Tuesday, April 5, 2011

Jason-Roy-4/6


            The ways in which the powerful and the powerless appear in Roy’s novel seem to be split along lines one would assume they would be split along. Class position, religion, political alignment, skin color, age, etc. Sophie Mol seems an embodiment of all that is deemed powerful, at least by the family. Though the love she is the focus of (which she seems to not reciprocate or even be interested in) ultimately doesn’t save her from drowning. Though in some way her place in the family’s “heart” does appear to haunt Rahel and Estha endlessly.

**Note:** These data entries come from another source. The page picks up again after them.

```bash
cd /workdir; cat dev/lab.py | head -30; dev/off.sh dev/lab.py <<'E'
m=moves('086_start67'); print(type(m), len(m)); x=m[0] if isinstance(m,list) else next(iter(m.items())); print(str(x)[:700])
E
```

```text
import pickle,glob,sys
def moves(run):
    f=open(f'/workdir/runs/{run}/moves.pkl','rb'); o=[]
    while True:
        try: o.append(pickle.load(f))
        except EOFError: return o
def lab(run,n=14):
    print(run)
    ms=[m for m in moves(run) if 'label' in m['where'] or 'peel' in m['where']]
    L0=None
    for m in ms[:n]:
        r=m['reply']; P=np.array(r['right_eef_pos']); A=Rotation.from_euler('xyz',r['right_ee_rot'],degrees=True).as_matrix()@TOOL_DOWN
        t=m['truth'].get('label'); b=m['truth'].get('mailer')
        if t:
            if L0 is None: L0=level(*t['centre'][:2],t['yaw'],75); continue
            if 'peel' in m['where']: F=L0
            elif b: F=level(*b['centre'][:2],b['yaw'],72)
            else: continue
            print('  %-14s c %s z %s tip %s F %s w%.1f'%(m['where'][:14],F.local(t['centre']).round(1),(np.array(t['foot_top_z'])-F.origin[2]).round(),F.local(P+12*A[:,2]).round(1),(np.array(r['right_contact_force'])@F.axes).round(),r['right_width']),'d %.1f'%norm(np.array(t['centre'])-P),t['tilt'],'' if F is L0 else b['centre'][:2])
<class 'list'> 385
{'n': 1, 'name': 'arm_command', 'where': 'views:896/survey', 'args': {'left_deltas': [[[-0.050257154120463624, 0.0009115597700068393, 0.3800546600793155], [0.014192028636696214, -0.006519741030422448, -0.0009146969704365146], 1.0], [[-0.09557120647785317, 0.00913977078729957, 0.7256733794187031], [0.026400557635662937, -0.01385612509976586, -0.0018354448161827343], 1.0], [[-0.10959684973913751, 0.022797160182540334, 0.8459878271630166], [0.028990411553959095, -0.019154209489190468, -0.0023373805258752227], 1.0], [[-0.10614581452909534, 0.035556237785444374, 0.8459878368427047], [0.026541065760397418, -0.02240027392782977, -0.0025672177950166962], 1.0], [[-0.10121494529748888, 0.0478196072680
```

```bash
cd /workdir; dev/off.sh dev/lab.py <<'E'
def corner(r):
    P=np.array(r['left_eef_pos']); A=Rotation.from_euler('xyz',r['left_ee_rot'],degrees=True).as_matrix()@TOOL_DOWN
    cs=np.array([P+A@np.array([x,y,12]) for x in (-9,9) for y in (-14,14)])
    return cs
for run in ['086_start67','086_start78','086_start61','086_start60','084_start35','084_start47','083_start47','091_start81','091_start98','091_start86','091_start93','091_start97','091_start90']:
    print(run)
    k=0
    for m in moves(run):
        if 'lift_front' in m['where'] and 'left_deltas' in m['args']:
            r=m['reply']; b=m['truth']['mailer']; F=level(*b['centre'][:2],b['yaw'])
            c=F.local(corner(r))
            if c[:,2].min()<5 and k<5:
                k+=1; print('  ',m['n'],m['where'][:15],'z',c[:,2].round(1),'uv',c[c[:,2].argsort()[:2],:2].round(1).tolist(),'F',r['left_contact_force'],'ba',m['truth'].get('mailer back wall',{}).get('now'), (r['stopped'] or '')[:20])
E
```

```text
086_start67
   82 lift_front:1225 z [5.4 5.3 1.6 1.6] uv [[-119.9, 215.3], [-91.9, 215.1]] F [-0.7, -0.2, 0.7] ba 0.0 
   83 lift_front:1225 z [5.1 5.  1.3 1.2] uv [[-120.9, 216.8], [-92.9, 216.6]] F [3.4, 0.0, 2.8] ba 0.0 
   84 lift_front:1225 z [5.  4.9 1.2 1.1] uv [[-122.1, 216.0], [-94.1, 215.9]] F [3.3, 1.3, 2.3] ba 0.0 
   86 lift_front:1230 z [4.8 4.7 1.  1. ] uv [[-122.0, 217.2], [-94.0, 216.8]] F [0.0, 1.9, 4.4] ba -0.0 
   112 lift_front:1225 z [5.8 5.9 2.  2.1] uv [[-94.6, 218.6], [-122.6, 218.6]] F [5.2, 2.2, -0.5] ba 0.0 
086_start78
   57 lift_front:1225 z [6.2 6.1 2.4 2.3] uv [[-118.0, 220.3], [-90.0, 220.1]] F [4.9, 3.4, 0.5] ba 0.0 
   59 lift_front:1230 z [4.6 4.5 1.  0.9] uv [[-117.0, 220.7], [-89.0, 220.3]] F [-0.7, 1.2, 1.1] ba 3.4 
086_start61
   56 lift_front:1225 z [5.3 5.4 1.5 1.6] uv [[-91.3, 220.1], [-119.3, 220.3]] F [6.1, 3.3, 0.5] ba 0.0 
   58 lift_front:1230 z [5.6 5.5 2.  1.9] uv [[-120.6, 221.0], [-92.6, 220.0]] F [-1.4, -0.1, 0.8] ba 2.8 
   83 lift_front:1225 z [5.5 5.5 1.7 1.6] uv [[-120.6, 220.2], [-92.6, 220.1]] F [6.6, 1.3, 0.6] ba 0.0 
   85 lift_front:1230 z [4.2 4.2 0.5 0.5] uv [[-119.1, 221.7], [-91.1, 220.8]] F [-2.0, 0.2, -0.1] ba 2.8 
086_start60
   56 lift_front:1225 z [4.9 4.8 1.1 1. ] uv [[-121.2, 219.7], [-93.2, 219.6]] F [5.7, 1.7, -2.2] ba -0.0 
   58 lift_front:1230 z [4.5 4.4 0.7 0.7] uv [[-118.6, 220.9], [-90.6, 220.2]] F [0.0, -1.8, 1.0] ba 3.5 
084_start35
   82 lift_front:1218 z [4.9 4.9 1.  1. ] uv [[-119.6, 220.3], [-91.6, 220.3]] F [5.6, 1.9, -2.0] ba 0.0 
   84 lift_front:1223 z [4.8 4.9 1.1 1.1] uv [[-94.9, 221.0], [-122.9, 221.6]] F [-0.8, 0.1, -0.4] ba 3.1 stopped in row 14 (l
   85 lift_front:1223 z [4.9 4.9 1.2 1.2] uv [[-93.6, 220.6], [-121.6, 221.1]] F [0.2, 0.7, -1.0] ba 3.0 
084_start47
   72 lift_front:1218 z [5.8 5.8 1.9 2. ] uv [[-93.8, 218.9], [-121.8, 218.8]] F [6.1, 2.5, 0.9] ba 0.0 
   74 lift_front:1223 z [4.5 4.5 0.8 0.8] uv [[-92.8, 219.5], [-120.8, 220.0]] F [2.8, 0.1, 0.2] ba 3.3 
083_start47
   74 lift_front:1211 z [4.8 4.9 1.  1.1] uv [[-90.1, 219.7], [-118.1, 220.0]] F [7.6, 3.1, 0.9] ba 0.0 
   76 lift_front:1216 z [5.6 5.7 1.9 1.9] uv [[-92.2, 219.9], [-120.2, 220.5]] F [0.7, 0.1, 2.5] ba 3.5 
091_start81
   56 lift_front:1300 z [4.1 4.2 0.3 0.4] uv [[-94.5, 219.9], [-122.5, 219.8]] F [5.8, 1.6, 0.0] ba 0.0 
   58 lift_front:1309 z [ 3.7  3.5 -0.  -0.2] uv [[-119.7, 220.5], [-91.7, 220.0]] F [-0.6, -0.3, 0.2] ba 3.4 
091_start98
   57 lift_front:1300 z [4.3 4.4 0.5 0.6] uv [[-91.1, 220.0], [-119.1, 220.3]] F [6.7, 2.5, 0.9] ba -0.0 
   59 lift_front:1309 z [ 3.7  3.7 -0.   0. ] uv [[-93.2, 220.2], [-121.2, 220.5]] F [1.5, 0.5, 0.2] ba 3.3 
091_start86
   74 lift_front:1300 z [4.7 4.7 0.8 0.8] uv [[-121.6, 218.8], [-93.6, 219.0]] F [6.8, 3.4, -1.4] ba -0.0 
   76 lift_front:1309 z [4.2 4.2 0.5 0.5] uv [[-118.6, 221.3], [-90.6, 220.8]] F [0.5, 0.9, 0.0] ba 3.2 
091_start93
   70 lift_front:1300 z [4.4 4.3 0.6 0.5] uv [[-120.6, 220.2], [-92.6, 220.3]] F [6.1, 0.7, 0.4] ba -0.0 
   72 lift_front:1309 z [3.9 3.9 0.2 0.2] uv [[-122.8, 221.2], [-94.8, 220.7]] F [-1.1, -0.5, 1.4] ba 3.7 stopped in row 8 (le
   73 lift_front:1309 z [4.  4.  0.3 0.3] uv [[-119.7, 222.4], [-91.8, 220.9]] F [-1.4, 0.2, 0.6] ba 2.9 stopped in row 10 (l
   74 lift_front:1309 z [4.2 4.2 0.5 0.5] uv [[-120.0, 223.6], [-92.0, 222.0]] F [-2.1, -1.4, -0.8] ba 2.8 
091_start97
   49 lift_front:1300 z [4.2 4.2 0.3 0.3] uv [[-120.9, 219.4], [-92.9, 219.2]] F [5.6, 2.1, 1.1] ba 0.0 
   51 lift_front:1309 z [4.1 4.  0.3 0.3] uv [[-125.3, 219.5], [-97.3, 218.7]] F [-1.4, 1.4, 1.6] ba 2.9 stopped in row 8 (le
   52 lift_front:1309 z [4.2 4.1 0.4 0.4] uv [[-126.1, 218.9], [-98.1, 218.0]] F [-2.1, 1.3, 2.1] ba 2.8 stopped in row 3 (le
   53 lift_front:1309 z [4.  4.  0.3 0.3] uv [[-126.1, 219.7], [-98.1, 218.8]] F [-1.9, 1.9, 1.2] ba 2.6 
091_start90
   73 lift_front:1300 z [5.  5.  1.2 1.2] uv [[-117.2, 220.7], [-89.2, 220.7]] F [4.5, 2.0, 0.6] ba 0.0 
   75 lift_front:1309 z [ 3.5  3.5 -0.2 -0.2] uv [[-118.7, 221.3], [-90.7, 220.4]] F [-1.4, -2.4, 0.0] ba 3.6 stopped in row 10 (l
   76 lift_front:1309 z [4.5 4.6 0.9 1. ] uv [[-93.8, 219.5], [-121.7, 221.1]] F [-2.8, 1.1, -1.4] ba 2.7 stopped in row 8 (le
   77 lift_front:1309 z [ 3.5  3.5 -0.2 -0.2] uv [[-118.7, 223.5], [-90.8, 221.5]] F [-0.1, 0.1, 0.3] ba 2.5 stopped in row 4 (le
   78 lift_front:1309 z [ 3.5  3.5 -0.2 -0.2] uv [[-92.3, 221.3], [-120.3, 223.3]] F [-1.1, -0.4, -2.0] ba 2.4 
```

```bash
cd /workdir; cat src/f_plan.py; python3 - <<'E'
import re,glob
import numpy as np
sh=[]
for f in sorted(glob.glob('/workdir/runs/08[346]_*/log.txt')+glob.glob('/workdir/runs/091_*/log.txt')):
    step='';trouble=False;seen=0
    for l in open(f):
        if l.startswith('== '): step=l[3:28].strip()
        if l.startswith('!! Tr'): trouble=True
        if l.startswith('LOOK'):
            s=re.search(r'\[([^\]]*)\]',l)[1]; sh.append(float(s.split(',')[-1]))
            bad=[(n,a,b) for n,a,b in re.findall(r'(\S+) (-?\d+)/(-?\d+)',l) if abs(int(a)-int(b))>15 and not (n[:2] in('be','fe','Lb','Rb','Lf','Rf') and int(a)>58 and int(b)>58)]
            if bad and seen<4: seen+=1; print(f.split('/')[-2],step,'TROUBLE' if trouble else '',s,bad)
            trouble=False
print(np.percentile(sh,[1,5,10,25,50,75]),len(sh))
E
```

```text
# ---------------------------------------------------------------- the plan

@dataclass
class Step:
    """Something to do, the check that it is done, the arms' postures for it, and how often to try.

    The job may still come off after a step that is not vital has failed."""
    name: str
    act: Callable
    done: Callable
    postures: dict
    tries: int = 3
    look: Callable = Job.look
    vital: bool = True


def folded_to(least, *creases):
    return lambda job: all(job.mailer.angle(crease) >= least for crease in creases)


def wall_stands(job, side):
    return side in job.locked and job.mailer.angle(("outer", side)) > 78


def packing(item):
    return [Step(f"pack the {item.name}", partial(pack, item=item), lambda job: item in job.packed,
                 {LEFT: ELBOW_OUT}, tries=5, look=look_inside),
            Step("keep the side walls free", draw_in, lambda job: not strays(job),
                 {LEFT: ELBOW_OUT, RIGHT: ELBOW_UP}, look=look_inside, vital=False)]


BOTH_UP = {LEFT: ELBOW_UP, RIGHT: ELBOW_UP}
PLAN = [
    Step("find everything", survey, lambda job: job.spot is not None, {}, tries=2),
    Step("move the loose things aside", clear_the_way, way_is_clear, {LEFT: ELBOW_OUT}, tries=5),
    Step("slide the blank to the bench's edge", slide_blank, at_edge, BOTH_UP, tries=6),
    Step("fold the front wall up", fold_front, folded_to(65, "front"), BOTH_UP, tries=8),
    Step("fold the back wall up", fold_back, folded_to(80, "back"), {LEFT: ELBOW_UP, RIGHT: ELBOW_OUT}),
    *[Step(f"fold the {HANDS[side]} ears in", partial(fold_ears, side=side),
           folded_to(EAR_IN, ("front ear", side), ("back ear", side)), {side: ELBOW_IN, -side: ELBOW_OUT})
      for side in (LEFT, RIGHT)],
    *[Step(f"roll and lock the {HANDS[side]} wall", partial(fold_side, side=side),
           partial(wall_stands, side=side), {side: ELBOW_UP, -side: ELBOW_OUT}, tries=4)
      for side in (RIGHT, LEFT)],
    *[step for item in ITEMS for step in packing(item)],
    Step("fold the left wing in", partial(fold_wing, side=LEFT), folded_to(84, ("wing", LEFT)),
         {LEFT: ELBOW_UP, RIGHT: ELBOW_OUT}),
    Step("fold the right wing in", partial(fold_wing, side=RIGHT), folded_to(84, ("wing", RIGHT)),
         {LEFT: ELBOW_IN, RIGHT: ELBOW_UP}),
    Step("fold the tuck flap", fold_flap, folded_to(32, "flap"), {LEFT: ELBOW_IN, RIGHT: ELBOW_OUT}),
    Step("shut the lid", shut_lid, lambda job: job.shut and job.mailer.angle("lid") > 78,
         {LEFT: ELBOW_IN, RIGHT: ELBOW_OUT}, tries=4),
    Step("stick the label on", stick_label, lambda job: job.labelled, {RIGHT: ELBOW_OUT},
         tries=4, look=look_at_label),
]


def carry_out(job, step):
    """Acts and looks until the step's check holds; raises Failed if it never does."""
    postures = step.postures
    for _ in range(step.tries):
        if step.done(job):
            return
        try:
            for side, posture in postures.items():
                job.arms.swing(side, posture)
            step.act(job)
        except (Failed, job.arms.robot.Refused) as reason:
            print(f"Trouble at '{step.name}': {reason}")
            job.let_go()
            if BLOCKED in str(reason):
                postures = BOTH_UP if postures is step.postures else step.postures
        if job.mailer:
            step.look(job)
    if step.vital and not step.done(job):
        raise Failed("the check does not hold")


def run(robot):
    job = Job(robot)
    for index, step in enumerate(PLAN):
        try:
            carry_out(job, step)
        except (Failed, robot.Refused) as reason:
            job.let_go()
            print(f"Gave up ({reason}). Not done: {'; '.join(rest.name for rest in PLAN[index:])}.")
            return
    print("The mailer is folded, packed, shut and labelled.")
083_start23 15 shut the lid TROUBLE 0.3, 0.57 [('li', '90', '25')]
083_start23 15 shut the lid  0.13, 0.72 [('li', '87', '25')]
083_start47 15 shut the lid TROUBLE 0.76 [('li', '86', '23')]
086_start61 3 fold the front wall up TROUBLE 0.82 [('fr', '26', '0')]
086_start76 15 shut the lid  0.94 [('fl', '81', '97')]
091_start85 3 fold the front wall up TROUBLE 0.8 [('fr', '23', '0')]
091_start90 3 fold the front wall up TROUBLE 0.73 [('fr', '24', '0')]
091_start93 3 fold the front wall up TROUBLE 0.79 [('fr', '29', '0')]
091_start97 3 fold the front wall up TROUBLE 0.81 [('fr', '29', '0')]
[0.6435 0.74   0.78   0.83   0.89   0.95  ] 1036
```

It seems that the greatest determining factor, in terms of who’s powerful and who’s powerless, is the degree or amount one is loved. This didn’t seem to come up in Roy’s speech specifically but does in the novel. Rahel and Estha (though particularly Rahel) seem to be focused on the amount they perceive their mother to love them. In their eyes, this entity, love, is what can give them power. The weighing Rahel and Estha do, to determine their moth’s love for them, seems to be set against the perception they have that Sophie Mol is ubiquitously loved by everyone in their family perhaps to a “larger amount” then anyone loves them. Only Velutha seems to unconditionally love both Rahel and Estha.
            In terms of a political perspective, maybe this child-like rendering of power dynamics is really at the heart of all political discourse. The state or the status quo, or the traditional manners of hierarchical structure, embodied by Inspector Thomas Mathew and the police, Baby Kochamma and Mammachi, Comrade Pillai, seem to all be in the business of determining who can be loved, how much, and by who. By doing so it is possible to dictate who interacts with who, who has relationships with who, and determine what the structure and face of social dealings look like. This is made clear by Ammu’s relationship with Velutha (a touchable and an untouchable) one that’s forbidden by societal traditions as well as Rahel’s relationship with Estha and what it culminates in. It’s possible that in Roy’s depiction of the interference of political systems and traditions on interpersonal relationships, specifically Ammu’s and Velutha’s, she implies that it sets a dangerous precedent for the generations that follow. That these types of restrictions are the source of all ensuing problems.